I should note that my Kindle had physical page turn buttons, so the fiddly-ness of the touch screen had never been a problem for me.
- The Kobo is beautiful. The Kobo’s screen and bezel are flush – meaning no sand and dirt wedged into the cracks – huge plus for me, and one of the primary reasons I chose the Kobo Aura One. Generally, the design and build of the Aura One is excellent. It’s often mistaken for a tablet, and when I show people how the sleep-cover works I get a whole lot of ‘ooh’s and ‘aah’s, as opposed to the old Kindle, where most responses are, ‘you read books?’.
It is also water-proof-mostly (don’t get me started on the inaccuracy of labelling something as ‘water-proof’ when it only kind of is) and I’ve got a bad habit of taking electronics into the bath or shower with me. The downside to this that, and this is technical speculation on my part, is that there needed to be some kind of protective layer between the physical screen and the digitiser (the thing you touch to make things happen) to ensure its waterproofing and thus you need to apply a fair bit of pressure with your finger in order for the device to recognise that you’re trying to give it commands. Think back to your old-school touch phones, like the Nokia N95.
- The bezels on the Kobo are too small. And for a touch screen device, this is super duper annoying. Like I said, I mostly read on the go and if it’s not onto the railing of the bus, I’m either running through the city with a coffee in my other hand. The bezel is not large enough to hold onto without accidentally turning the page. Alternatively, you need to pincer it between your index and your thumb and hope you have enough finger strength and that someone doesn’t bump into you, because you will definitely drop it. I have noticed that the chin bezel is quite thick and thought that maybe it was designed to be held like a phone (resting in the palm of your hand, pinky holding up the bottom) but I have the sleep cover, and this makes it too thick and heavy for me to hold it like this comfortably.
- The reading light is awesome, but leaving it on auto drains battery a lot.
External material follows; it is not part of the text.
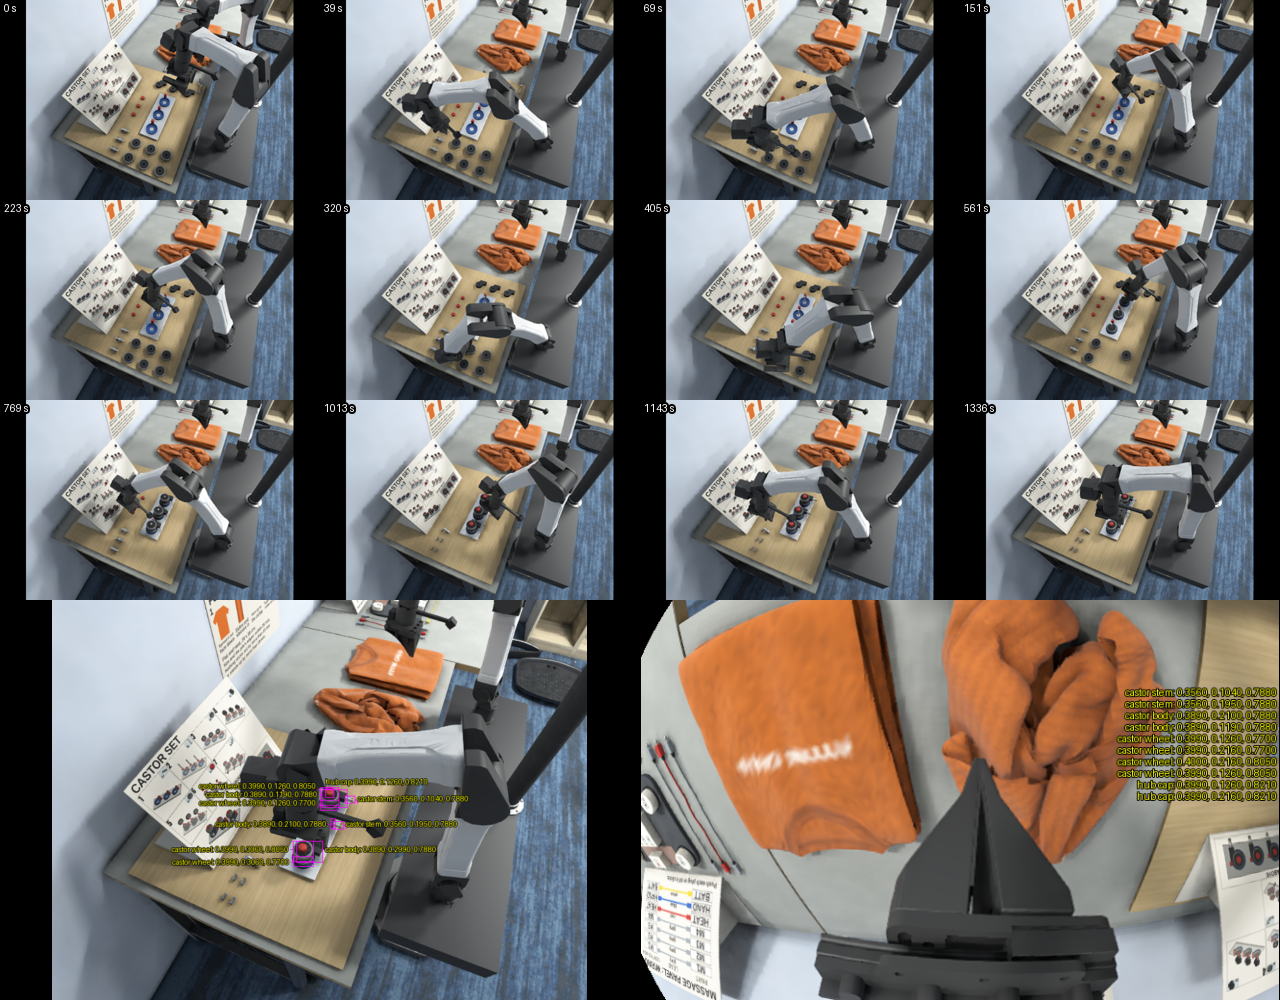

The very first thing that drew me to the Aura One was the ‘ComfortLight Pro’ (I really like how suffixing ‘Pro’ instantly makes stuff better) which changes the backlight from regular white to orange at a pre-set time. Theoretically, this removes blue light and helps your brain relax more before you go to bed. While this is a benefit, I’m just happy it has a backlight at all. My trade-off is that I find that I have to charge the Aura One every two weeks-ish, where I could get a month out of my Kindle without charging.
- The Kobo and Kindle environments are very different. I won’t be going into the politics around Kindle and their authors here, I’m not too well versed on the matter so you can look it up yourself if you’re interested. As a result however, books are cheaper in the Kindle store, and sometimes books in the Kobo store are not too far off the physical book price.
Eg. The Nix by Nathan Hill (current read, seriously loving it)
Local book store: $15AUD
Kobo store: $11.99AUD
Personally, I’m a book hoarder. I’ll only buy an e-book if I’m not sure if I’ll like it, or if the physical book is too large for me to carry on my commute.
The Aura One does however have access to Overdrive, which is a huge, huge, huge plus for me. I don’t even have to go to libraries to borrow books anymore! I’ve just borrowed Outlander by Diana Gabaldon for this month’s book club just with a few clicks.
Overall, really enjoying the Kobo so far! There are definitely a few things I still need to get used to but the ComfortLight is seriously irreplaceable to me. I’m really hoping that the Aura One turns out to be just as good of an investment as my Kindle was.
Do you have a Kobo? Do you have a Kindle? I can see the benefit of both and would love to hear your opinions!